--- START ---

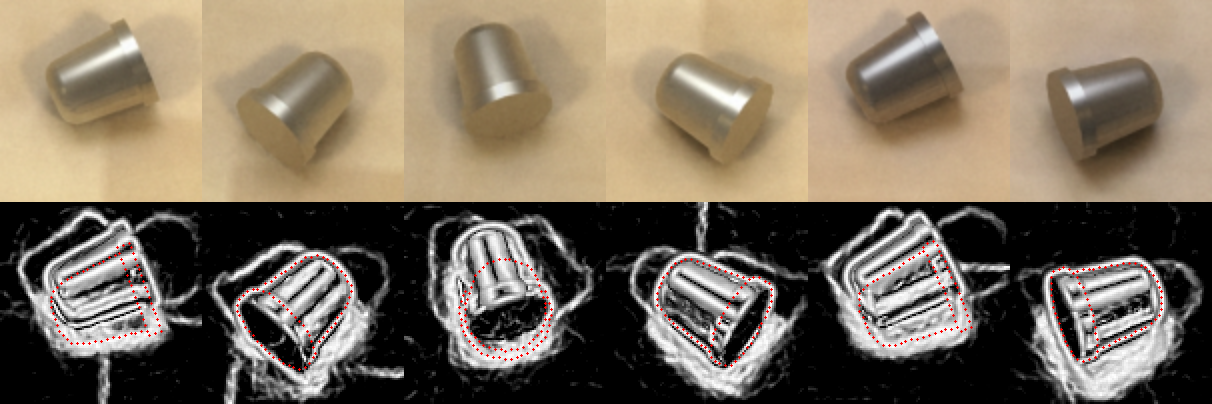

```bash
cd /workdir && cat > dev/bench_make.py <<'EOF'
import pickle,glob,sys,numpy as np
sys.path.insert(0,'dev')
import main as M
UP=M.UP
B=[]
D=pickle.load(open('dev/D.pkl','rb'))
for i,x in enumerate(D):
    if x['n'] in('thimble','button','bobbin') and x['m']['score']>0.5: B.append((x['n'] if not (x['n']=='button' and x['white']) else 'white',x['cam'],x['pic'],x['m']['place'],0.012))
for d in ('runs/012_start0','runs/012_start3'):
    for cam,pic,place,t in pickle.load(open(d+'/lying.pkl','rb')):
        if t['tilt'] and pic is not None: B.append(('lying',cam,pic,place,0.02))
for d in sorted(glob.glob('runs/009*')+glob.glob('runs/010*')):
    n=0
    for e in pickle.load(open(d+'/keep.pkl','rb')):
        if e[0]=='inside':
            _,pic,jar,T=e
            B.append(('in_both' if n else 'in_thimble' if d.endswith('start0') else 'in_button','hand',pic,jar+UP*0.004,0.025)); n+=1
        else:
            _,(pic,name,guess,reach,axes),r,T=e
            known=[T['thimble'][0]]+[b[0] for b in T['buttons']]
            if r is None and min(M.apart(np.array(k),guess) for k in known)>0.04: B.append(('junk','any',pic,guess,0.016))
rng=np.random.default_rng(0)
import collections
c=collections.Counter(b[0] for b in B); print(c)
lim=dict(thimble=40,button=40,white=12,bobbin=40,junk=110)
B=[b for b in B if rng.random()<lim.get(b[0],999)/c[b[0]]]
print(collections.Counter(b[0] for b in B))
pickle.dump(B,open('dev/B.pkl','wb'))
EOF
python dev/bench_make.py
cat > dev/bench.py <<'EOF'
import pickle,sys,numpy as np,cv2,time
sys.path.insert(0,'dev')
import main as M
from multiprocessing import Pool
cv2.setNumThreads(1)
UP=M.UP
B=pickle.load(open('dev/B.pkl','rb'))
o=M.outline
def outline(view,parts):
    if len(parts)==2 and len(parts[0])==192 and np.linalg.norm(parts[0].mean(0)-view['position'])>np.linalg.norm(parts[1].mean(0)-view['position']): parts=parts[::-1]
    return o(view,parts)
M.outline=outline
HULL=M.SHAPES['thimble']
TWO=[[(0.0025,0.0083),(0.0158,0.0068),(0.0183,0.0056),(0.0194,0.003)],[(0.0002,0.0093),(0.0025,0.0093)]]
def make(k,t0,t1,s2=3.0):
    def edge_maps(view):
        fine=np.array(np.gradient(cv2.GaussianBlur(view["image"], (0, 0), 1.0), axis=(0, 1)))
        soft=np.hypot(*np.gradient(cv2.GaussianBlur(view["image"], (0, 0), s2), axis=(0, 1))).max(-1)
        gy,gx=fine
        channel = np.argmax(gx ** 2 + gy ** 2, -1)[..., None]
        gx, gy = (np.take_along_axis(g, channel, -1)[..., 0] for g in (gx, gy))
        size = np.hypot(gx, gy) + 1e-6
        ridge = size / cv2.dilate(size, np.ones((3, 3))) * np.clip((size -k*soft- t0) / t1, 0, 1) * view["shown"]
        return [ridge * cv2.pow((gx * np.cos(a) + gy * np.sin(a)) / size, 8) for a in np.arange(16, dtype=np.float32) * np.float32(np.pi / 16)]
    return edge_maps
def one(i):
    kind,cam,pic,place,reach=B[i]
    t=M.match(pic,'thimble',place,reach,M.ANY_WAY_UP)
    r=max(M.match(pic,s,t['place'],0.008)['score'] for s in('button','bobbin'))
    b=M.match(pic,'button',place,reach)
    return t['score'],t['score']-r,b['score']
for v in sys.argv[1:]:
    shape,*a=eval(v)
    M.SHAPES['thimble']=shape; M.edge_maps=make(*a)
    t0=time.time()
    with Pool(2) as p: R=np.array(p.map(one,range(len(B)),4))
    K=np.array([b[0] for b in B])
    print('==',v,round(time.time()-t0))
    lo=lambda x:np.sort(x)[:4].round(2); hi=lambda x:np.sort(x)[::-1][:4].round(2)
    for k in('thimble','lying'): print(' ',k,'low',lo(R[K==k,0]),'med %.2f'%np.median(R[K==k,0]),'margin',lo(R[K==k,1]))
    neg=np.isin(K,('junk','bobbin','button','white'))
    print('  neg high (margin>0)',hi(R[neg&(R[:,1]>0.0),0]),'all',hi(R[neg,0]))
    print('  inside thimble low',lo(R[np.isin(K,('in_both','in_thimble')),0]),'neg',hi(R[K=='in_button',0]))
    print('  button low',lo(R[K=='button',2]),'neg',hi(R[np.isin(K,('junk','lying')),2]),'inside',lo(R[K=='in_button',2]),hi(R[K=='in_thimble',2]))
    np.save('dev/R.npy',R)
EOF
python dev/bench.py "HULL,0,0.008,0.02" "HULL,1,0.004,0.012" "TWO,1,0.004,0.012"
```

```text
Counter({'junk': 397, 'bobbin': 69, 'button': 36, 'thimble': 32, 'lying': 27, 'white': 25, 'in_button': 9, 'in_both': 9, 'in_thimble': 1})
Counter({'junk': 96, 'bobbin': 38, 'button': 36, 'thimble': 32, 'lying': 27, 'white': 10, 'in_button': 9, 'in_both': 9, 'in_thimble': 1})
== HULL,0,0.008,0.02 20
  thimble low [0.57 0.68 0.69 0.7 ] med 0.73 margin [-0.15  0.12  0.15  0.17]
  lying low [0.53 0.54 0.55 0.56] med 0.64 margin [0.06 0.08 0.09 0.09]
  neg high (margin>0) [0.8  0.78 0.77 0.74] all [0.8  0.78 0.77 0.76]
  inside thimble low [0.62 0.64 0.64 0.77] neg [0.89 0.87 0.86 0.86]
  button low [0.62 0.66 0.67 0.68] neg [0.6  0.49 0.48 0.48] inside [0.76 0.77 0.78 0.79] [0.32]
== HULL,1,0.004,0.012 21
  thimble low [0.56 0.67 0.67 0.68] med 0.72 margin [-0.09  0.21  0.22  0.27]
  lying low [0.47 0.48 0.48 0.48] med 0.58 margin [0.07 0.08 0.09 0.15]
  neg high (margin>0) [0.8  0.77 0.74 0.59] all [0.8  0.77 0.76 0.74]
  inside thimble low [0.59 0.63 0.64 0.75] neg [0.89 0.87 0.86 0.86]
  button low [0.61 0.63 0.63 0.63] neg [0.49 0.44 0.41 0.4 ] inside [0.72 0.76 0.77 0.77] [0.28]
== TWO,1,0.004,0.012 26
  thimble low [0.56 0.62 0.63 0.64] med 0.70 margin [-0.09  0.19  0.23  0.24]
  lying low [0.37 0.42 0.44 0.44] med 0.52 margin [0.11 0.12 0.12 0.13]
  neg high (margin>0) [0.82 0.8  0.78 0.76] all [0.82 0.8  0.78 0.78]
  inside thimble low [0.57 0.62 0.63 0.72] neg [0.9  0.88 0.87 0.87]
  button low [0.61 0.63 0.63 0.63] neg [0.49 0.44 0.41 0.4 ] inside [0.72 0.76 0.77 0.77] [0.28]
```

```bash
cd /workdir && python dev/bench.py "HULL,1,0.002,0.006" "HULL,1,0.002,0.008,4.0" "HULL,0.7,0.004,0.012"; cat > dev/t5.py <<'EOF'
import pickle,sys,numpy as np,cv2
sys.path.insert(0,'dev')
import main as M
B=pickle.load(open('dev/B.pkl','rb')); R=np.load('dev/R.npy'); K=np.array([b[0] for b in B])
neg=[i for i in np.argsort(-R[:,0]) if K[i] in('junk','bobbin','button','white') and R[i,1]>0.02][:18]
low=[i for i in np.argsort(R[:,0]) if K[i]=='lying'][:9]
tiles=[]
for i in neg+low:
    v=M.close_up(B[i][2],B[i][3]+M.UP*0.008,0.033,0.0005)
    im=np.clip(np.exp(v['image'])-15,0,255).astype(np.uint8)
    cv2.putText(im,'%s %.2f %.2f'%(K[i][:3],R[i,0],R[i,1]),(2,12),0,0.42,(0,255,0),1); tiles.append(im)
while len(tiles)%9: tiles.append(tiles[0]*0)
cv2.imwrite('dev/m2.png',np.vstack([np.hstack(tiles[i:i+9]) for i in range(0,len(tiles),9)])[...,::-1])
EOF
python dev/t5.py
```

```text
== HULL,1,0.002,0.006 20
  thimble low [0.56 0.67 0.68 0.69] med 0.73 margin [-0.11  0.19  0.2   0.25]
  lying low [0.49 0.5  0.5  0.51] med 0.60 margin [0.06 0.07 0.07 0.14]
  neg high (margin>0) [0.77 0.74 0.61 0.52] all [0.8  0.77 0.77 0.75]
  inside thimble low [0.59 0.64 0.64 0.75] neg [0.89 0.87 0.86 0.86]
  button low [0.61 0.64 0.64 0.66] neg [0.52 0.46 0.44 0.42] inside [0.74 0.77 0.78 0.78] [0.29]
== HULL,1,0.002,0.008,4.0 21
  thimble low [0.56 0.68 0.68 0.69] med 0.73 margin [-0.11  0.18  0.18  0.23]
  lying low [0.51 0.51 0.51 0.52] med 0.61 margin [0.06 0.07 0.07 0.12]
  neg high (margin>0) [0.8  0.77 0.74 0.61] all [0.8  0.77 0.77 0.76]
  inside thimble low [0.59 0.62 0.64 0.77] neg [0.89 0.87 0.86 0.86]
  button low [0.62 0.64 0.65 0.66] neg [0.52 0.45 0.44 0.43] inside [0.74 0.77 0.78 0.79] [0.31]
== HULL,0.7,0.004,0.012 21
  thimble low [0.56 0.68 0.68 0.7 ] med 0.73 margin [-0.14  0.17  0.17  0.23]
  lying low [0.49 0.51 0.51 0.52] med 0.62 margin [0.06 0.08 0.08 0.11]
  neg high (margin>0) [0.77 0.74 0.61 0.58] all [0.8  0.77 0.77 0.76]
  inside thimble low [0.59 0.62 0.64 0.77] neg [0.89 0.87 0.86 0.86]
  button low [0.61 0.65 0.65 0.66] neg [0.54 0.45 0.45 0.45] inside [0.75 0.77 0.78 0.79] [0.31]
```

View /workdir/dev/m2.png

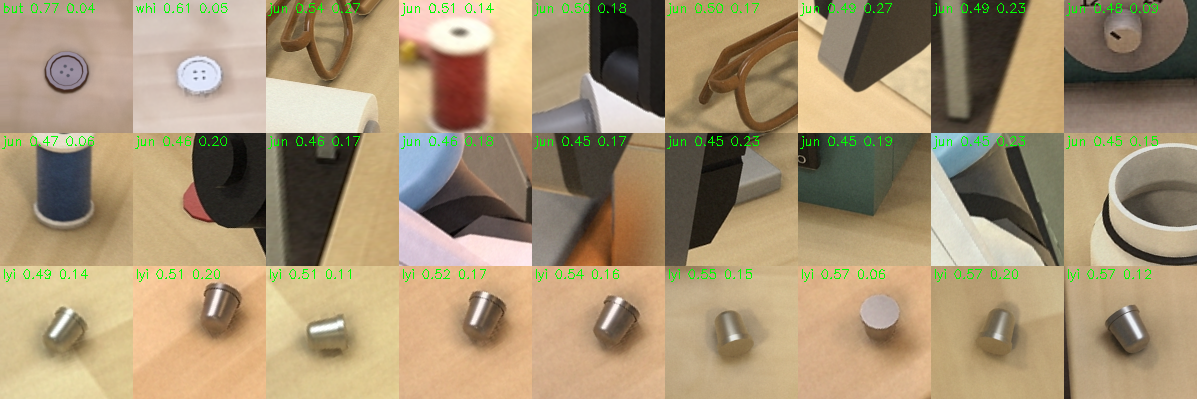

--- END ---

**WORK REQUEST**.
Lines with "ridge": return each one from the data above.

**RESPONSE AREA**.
        ridge = size / cv2.dilate(size, np.ones((3, 3))) * np.clip((size -k*soft- t0) / t1, 0, 1) * view["shown"]
        return [ridge * cv2.pow((gx * np.cos(a) + gy * np.sin(a)) / size, 8) for a in np.arange(16, dtype=np.float32) * np.float32(np.pi / 16)]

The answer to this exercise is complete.